I KINDA LIKE R&B NOW. lol i don't know maybe it's because i don't know whatever. EH BUT I FOUND A SONG THAT GOT STUCK IN MY HEAD LATELY. you know what the song is? well imma tell you right now. 

WELL IMMA RIP MY CLOTHES OFF TAKE A LEAP AND SURF TO THE CROWD YEAH YEAH DRIPPIN DOWN MA NECK SOAKING WET SINK OR SWIM OR YOU'LL DROWN YEAH YEAH LET'S GET A LITTLE WEEEEEEEETTTT I LIKE THE WAY YOU'RE WORKING ME OUT LELJHRFWIORFHOSIKC

lol and i just realized how pervy this song is. aaaaww i love pervy songs. especially when they talk about boobs. lol no pervy songs are bullshit that looks like it's coming from a 5 year old. seriously. stop it.
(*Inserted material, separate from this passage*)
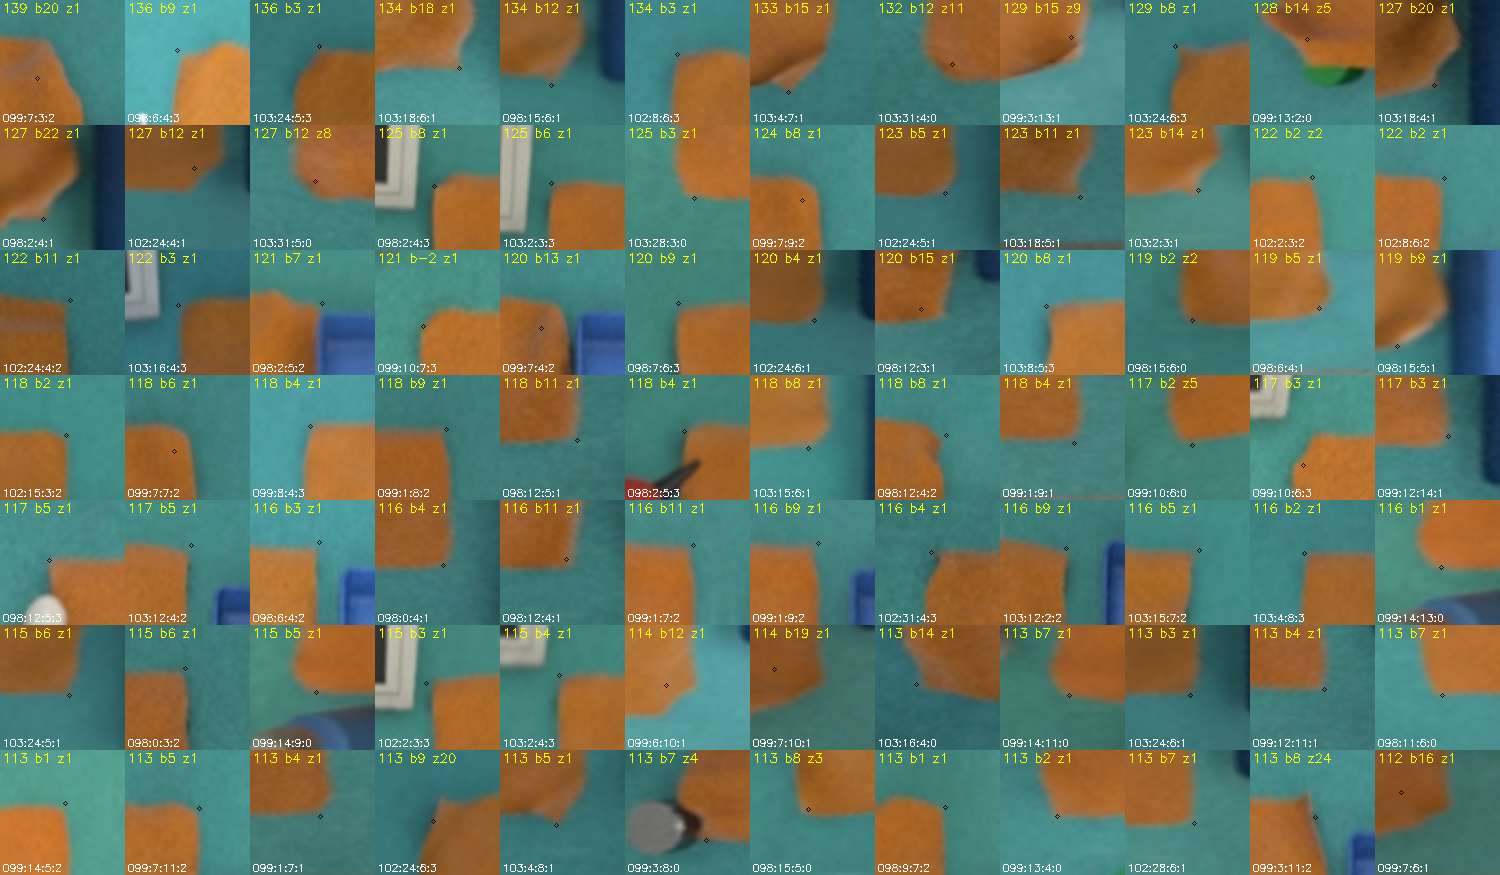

crove. i just wanted to officially say that the term "crove" is mine. YES I DON'T KNOW OKAY IT'S JUST SO GOOD TO HEAR SOMETHING LIKE CROVE. it's so genius. it's like crush and love together. yeah it's that kind of feeling that you have when you like someone but it's more than just a crush but it's also not love. so like in the middle. CROVE. oh my fucking god i'm a genius. no, not really. it's just a random word. but still, i love using it. so who do you guys have a crove on? tell me? erm, no? okay.

i guess that is all. there are so many things that i want to talk about but i think i forgot. bye fuckers.